Fondi, la Giunta delibera lo schema di bilancio di previsione per l’anno 2014

comune-fondi2Nei giorni scorsi la Giunta Municipale di Fondi ha deliberato lo schema di Bilancio di previsione per l’anno 2014, che andrà in esame della competente Commissione consiliare in data 3 luglio p.v. e, successivamente, sarà portata in approvazione nel Consiglio comunale.

«Negli ultimi anni – afferma l’assessore al Bilancio Vincenzo Capasso – i Bilanci di previsione hanno dovuto tenere conto di notevoli tagli dei trasferimenti statali, che ammontano ormai a diversi milioni di Euro, e ciò obbliga gli Enti locali a contenere sempre più la spesa a fronte della necessità di garantire ai cittadini i servizi essenziali. A fronte di questa situazione sarebbe stato molto più semplice prevedere un aumento della tassazione per mantenere in equilibrio i conti. Invece nella predisposizione del documento economico e finanziario per il 2014 la Giunta ha inteso ancora una volta impostare la manovra finanziaria senza gravare ulteriormente sui cittadini, lasciando inalterati i tributi locali, salvo l’introduzione di novità normative nazionali rispetto all’anno precedente. A fronte di ciò il nostro risulta essere tra i Comuni con le aliquote più basse. L’avvento della IUC – Imposta Unica Comunale di fatto costituisce una riformulazione della precedente tassazione che vede l’abolizione dell’IMU sull’abitazione principale con l’introduzione della TASI, la nuova tassa sui servizi indivisibili.
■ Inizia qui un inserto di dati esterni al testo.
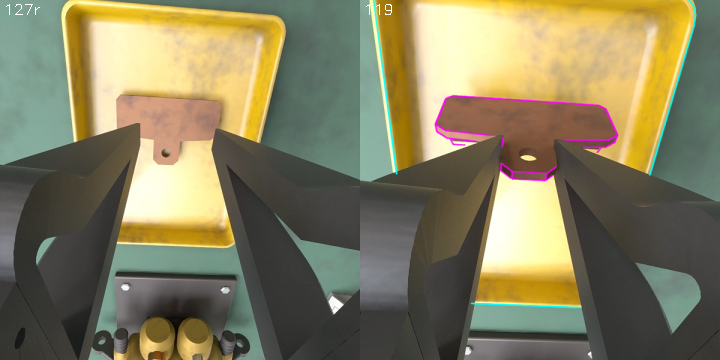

Nello stabilire l’aliquota e i soggetti interessati dalla TASI abbiamo ritenuto opportuno esonerare dal tributo tutti gli immobili delle attività economiche nonché le aree fabbricabili, già fortemente penalizzate dal punto di vista tributario, proponendo le aliquote dell’0,19% sulle abitazioni principali e loro pertinenze e solo lo 0,5% per tutte le altre unità abitative. Relativamente alla tassa sui rifiuti (TARI) abbiamo posto l’attenzione su quelle categorie che nel 2013 erano state fortemente penalizzate dall’introduzione statale della TARES, riducendo sensibilmente le tariffe per l’ortofrutta, le pescherie, la ristorazione e i fiorai. Al tempo stesso continuiamo a garantire i servizi alla persona, le politiche sociali e il diritto allo studio anche grazie ad una ulteriore ottimizzazione delle spese relative al funzionamento della macchina amministrativa, senza peraltro nulla togliere alla quantità e alla qualità dei servizi erogati».